The iced tea wasn't there.

She'd closed the register. Locked the fridge. Turned off the lights in their usual order. She would've noticed if he'd left it behind.

Wouldn't she?

Lina crouched behind the counter, scanning the floor. Maybe he'd placed it near the mop bucket. Or behind the endcap where the candies always slipped through the cracks.

Nothing.

She checked the break room next. Opened the mini fridge, though he never went in there. Just soda cans and leftover noodles. Her own things. Things that should still belong to her.

But tonight, even her own fingerprints felt borrowed.

She went back to the floor. Back to the counter.

There it was.

The can. Right where it wasn't before.

And underneath it—a note.

Just a small square of folded paper, creased like someone had done it too carefully. Not a customer receipt. Not a promotion flyer.

Just…

Paper. With her name on it.

She didn't touch it right away. The air around it felt a degree colder.

The kind of cold that didn't come from refrigeration.

When she finally unfolded it, the ink was dark. Firm. Written with a hand that knew how to stay quiet.

Only one sentence.

You missed it.

No punctuation.
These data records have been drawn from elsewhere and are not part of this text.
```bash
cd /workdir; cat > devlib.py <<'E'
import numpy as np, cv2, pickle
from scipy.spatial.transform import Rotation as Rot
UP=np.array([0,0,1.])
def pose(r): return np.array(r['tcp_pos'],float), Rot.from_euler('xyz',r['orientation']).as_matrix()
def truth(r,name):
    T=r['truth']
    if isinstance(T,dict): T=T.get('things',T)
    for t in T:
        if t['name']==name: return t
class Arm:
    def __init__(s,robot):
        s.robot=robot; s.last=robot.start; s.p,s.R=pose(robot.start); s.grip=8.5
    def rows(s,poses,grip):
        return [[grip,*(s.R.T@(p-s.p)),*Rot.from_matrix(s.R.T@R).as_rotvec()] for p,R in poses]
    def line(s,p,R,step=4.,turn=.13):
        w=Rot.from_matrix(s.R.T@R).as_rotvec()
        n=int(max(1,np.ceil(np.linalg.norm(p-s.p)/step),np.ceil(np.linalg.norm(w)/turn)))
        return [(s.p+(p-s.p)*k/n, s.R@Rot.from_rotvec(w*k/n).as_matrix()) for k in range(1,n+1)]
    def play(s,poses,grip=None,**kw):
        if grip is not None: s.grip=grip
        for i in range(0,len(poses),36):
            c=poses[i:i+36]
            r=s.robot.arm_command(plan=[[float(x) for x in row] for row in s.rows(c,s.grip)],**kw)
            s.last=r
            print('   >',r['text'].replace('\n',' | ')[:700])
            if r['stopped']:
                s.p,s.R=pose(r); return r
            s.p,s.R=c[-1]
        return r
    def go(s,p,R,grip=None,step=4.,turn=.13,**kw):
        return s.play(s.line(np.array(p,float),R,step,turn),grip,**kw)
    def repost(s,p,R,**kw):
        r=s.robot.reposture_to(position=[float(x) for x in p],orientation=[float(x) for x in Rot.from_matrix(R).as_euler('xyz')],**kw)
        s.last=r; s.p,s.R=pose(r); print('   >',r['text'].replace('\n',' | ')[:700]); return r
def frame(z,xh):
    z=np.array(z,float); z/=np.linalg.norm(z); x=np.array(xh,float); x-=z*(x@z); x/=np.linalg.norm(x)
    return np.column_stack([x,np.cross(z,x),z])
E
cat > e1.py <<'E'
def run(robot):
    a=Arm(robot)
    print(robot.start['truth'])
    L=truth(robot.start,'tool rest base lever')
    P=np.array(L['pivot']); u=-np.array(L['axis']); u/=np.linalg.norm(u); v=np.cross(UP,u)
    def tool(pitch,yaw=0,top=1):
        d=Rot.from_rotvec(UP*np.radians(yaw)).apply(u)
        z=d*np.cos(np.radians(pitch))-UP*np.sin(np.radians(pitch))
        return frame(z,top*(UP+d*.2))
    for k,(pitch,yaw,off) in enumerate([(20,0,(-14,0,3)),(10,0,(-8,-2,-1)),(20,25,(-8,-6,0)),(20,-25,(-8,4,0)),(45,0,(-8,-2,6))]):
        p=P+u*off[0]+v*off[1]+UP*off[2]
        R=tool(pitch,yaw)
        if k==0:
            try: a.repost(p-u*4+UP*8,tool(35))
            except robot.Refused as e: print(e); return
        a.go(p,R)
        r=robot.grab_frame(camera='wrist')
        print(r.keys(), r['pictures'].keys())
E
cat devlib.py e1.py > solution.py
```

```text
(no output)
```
No explanation.

Just those words, like a whisper in black.

She held the note to her chest for a second, without meaning to. As if it could still carry warmth.

But it didn't.

It was dry.

Unfeeling.

She closed the store late, even though no one else came in.

Took longer than usual to lock the door.

Checked the cameras once more before heading out. Watched the footage play back in grainy black and white.

No one placed the can.

No one approached the counter.

No one wrote the note.

No movement. No sound. No blip in the feed.

Just her.

Her own hands. Her own steps.

Except it wasn't right. The can was in the shot before she walked past that aisle. Before she was supposed to see it.

Still, there it was.

Just sitting there. Still cold.

She rewound it. Three times.

Same result.

Same impossible presence.

She reached for the screen with a trembling hand, like maybe she'd catch it flickering. But it held steady. Perfectly stable.

Which made it worse.

She didn't go home right away.

Instead, she sat in the break room.

Music silent. Phone untouched.

She thought about texting someone, anyone—but didn't know what she'd say.

"Hey, a ghost bought a can of iced tea and left me a sticky note."No.

That would make it less strange than it was.

This wasn't supernatural. This was personal.

She didn't sleep much that morning.

When she did, she dreamed—not of him, exactly, but of shadows in the store, moving without sound, arranging objects that vanished before she turned her head.

In the dream, someone said her name.

Not out loud.

But she still heard it.

And when she woke up, her pillow smelled faintly like something she couldn't name. Not cologne. Not detergent. Not sweat.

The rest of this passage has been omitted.